Вот и теперь кто-то звонил. Четверг, пять утра. Я вылез из-под одеяла, отбросил картонную коробку, взял телефон, вышел на балкон. Во дворе было тихо и пусто. Из боковой двери банка вышел охранник, устроил себе утренний перекур. Когда тебе звонят в пять утра, ничего хорошего от этого не жди. Сдерживая раздражение, снял трубку. Так все и началось.
– Дружище, – я сразу узнал Кочу. Голос у него был прокуренный, будто вместо легких в него вмонтировали старые прожженные динамики. – Гера, друг, не спишь? – Динамики хрипели и выплевывали согласные. Пять утра, четверг. – Алло, Гера.
– Алло, – сказал я.
– Друг, – радостно подбавил низких частот Коча, – Гера!
– Коча, пять утра, что ты хочешь?
– Гер, послушай, – Коча перешел на доверительный свист, – я не стал бы тебя будить. Тут такая шняга. Я ночь не спал, понял? Вчера брат твой звонил.
– Ну?
– Короче, он уехал, Герман, – тревожно зависло на другом конце Кочино дыхание.
– Далеко? – сложно было привыкнуть к этим его голосовым перепадам.
– Далеко, Герман, – включился Коча. Когда он начинал новое предложение, голос его фонил. – То ли в Берлин, то ли в Амстердам, я так и не понял.
– Может, через Берлин в Амстердам? – переспросил я.
– Может, и так, Гер, может, и так, – захрипел Коча.
– А когда вернется? – я успел расслабиться. Подумал, что это просто рабочий момент, что он просто сообщает мне семейные новости.
– По ходу, Гера, никогда, – трубка снова зафонила.
– Когда?
– Никогда, Гер, никогда. Он насовсем уехал. Вчера звонил, просил тебе сказать.
– Как насовсем? – не понял я. – Коча, у вас там все нормально?
– Да, нормально, друг, – Коча сорвался на высокие ноты, – все нормально. Вот только брат твой бросил тут все на меня, ты понял?! А я, Гер, старый уже, один не потяну.

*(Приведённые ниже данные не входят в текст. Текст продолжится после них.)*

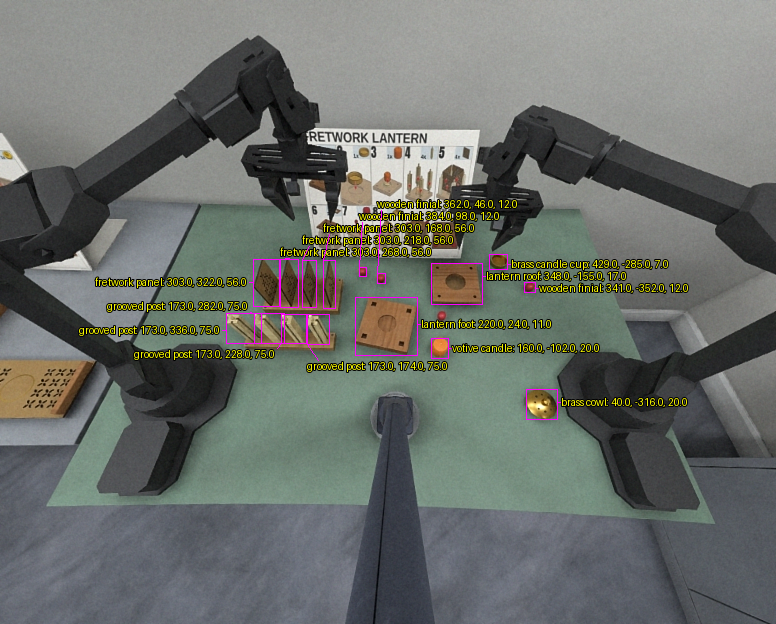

– Как бросил? – не понял я. – Что он сказал?
– Сказал, что в Амстердаме, просил позвонить тебе. Сказал, что не вернется.
– А заправка?
– А заправка, Гер, по ходу на мне. Только я, – Коча снова подбавил к своему хрипению доверительности, – не потяну. Проблемы у меня со сном. Видишь, пять утра, а я не сплю.
– А давно он уехал? – перебил я.
– Да уже неделю назад, – сообщил Коча. – Я думал, ты знаешь. А тут такая вот шняга выходит.
– А что ж он мне ничего не сказал?
– Я не знаю, Гер, не знаю, дружище. Он ничего никому не сказал, просто взял и свалил. Может, хотел, чтоб никто не знал.
– О чем не знал?
– О том, что он сваливает, – пояснил Коча.
– А кому какое дело до него?
– Ну, не знаю, Гер, – заюлил голосом Коча, – не знаю.
– Коча, что у вас там случилось?
– Гер, ты ж меня знаешь, – зашипел Коча, – я в его бизнес не совался. Он мне ничего не объяснял. Просто взял и свалил. А я, дружище, один не потяну. Ты бы приехал сюда, разобрался на месте, а?
– В чем разобрался?
– Ну, я не знаю, может, он тебе что-то говорил.
– Коча, я не видел его полгода.
– Ну, не знаю, – окончательно растерялся Коча. – Гер, дружище, ты приезжай, а то я один ну никак, ты меня пойми правильно.
– Коча, что ты темнишь? – наконец спросил я. – Скажи нормально, что там у вас случилось.
– Да все в порядке, Гер, – Коча закашлялся, – все нормалек. Короче, я тебе сказал, а ты уже сам смотри. А я пошел, у меня клиенты. Давай, дружище, давай. – Коча бросил трубку.
Клиенты у него, подумал я. В пять утра.
Мы снимали две комнаты в отселенной коммуналке, в самом центре, в тихом дворике, засаженном липами. Лелик занимал проходную комнату, ближе к коридору, я жил в дальней, с выходом на балкон. Остальные комнаты коммуналки были наглухо закрыты. Что скрывалось за дверьми – никто не знал. Комнаты нам сдавал старый матерый пенсионер, бывший инкассатор Федор Михайлович. Я его называл Достоевским. В девяностых они с женой решили уехать в эмиграцию, и Федор Михайлович выправил себе паспорт. Но, получив на руки новые документы, вдруг передумал куда-то ехать, решив, что теперь самое время начинать новую жизнь. Так что в эмиграцию жена отправилась одна, а он остался в Харькове якобы стеречь квартиру. Почуяв свободу, Федор Михайлович сдал комнаты нам, а сам скрывался где-то на конспиративных квартирах. Кухня, коридоры и даже ванная этого полуразрушенного жилища были забиты довоенной мебелью, потрепанными книгами и кипами журналов «Огонек». На столах, стульях и прямо на полу были свалены посуда и разноцветное тряпье, к которым Федор Михайлович относился нежно и выбрасывать не позволял. Мы не выбрасывали, и к чужому хламу добавился еще и наш. Шкафчики, полочки и ящики стола на кухне были заставлены темными бутылками и банками, в которых поблескивали подсолнечное масло и мед, уксус и красное вино (в нем мы гасили окурки). По столу перекатывались грецкие орехи и медные монеты, пивные пробки и пуговицы от армейских шинелей, с люстры свисали старые галстуки Федора Михайловича.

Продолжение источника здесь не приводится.